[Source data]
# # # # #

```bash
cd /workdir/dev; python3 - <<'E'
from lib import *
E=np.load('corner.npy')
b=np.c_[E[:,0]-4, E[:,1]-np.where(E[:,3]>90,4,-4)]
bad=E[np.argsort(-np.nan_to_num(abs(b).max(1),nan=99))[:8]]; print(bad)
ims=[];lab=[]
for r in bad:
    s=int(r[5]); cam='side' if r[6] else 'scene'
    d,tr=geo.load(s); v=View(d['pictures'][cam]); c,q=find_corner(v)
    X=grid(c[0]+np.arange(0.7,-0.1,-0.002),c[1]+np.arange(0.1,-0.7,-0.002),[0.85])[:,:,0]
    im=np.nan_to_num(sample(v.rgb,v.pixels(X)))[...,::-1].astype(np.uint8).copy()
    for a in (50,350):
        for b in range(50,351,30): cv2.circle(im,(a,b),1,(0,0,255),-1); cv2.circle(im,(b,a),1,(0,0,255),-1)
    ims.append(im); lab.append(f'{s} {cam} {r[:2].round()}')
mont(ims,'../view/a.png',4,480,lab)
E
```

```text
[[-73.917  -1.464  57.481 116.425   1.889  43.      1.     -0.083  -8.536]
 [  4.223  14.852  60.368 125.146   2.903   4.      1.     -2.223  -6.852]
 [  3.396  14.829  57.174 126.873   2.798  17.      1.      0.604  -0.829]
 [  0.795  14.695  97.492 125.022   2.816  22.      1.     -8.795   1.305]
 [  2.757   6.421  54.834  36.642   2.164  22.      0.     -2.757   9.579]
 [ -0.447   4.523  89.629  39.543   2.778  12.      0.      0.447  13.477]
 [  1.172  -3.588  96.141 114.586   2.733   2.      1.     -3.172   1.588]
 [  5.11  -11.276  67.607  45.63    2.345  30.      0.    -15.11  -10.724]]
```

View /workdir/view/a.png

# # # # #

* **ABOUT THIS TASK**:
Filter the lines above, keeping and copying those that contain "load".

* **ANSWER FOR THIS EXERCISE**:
E=np.load('corner.npy')
    d,tr=geo.load(s); v=View(d['pictures'][cam]); c,q=find_corner(v)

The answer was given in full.